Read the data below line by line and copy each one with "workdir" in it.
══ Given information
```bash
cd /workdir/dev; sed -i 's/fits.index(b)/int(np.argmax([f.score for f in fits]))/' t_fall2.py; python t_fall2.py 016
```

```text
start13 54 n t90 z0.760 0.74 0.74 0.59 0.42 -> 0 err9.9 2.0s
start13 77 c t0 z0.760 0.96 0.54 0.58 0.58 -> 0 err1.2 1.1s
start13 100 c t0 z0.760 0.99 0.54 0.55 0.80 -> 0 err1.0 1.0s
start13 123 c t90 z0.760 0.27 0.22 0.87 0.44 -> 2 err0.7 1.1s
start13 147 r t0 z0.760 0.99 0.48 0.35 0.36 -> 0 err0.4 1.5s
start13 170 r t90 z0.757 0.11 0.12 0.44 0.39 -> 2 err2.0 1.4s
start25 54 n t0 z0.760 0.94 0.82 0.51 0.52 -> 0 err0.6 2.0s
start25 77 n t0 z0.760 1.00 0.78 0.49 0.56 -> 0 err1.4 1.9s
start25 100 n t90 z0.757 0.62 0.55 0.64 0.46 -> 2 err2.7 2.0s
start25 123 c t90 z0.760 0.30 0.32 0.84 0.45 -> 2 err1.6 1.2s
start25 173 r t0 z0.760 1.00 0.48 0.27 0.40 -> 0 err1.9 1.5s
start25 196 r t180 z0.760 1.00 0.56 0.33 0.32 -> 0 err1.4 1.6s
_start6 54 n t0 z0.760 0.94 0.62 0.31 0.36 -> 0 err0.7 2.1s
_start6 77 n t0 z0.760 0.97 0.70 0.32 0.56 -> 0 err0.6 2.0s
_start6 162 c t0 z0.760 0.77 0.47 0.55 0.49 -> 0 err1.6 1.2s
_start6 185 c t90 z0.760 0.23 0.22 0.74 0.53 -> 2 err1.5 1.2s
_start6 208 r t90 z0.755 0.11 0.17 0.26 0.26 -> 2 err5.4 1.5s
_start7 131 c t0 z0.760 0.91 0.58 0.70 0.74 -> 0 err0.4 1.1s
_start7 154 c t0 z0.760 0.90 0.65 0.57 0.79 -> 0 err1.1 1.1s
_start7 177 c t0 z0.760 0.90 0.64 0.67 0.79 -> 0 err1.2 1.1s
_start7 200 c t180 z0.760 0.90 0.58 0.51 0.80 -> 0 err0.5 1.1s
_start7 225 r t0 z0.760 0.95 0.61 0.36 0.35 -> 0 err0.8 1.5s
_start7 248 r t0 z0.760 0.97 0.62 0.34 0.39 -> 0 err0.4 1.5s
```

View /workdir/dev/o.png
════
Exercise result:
cd /workdir/dev; sed -i 's/fits.index(b)/int(np.argmax([f.score for f in fits]))/' t_fall2.py; python t_fall2.py 016
View /workdir/dev/o.png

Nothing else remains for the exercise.